Vocademy |

Einstein continues to explain how to measure the distance between two points on a rigid body. He assumes we have no standard for measuring distance and thus uses an undefined rod as a standard. This rod can be placed end-to-end, giving a distance in a standard called "rods." Should the distance not be an even number of rods, the rod can be divided into smaller divisions, allowing measurement in fractions of rods, such as 9 rods plus 45 percent of a rod or 9.45 rods. This system can now be the basis for all measurements of length.

Every position of an object or event can be specified in reference to a point on a rigid body. The Earth is a rigid body with well-known locations that can be used as reference points. Einstein uses Trafalgar Square as his reference point in the English translation of his book.

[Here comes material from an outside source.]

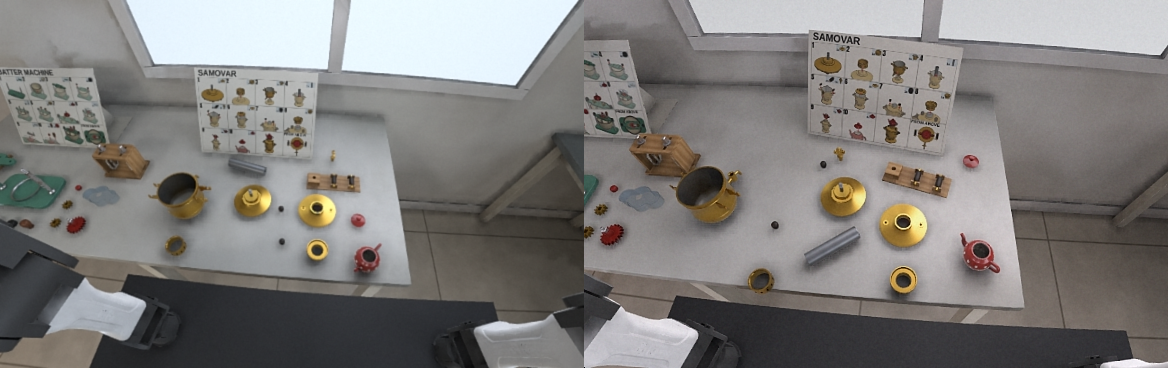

Now, what about objects that are not on the Earth? Let's say there is a cloud above Trafalgar Square. The cloud's height can be measured by extending a pole to the cloud and then measuring the length of the pole. The location of the cloud can be specified by the location of the foot of this pole and the length of the pole.

We can eliminate the need for named points of reference by applying the Cartesian system of coordinates, which uses three intersecting planes (x, y, and z). An object can be located by its x, y, and z coordinates. Using indirect means (such as triangulation), we can free ourselves from physical rods and poles to make measurements.